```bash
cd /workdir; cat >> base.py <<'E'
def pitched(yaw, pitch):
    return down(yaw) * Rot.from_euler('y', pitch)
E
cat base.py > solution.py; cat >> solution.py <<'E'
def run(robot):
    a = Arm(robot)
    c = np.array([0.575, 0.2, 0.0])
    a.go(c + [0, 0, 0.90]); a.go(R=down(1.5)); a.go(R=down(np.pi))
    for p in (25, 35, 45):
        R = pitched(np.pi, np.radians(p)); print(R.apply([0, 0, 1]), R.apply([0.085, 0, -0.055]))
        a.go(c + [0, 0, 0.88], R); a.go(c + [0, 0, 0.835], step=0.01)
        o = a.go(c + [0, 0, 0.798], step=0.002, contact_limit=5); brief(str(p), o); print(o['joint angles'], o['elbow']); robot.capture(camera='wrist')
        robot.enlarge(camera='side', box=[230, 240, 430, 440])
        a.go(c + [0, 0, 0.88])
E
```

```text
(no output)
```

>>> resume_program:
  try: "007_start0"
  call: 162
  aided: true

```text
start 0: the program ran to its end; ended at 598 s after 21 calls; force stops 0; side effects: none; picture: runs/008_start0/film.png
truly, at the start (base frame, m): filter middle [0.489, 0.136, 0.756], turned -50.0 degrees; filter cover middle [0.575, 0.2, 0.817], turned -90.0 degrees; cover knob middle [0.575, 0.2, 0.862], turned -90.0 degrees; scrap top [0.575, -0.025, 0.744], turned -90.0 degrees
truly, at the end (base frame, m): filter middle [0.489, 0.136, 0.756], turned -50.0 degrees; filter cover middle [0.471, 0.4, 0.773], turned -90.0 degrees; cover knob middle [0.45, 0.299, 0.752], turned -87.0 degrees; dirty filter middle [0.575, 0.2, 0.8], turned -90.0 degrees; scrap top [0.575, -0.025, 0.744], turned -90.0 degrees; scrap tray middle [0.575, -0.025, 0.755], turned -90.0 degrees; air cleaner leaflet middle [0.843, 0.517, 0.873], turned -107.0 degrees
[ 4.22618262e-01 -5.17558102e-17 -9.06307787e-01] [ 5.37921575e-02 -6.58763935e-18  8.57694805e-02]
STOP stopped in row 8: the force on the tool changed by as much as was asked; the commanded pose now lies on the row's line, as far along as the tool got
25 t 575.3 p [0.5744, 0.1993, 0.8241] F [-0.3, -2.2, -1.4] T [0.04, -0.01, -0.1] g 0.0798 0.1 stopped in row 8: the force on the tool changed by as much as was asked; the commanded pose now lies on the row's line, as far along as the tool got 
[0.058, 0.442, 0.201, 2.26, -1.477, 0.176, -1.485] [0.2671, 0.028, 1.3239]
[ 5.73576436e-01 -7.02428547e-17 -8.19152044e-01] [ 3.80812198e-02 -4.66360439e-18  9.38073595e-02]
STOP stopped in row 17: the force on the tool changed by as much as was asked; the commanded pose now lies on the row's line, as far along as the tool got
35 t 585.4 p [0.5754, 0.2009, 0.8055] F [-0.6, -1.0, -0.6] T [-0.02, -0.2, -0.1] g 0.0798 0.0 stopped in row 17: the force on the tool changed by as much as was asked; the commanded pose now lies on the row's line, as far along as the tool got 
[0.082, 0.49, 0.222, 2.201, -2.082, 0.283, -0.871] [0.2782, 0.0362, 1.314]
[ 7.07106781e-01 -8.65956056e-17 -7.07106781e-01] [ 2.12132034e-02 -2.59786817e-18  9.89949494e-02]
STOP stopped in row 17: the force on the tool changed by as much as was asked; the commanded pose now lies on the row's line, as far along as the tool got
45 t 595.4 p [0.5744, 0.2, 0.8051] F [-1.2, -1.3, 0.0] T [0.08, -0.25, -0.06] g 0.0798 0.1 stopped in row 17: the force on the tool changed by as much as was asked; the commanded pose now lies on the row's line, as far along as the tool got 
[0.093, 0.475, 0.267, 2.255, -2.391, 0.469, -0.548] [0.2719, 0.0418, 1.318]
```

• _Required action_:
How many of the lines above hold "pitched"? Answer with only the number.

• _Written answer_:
2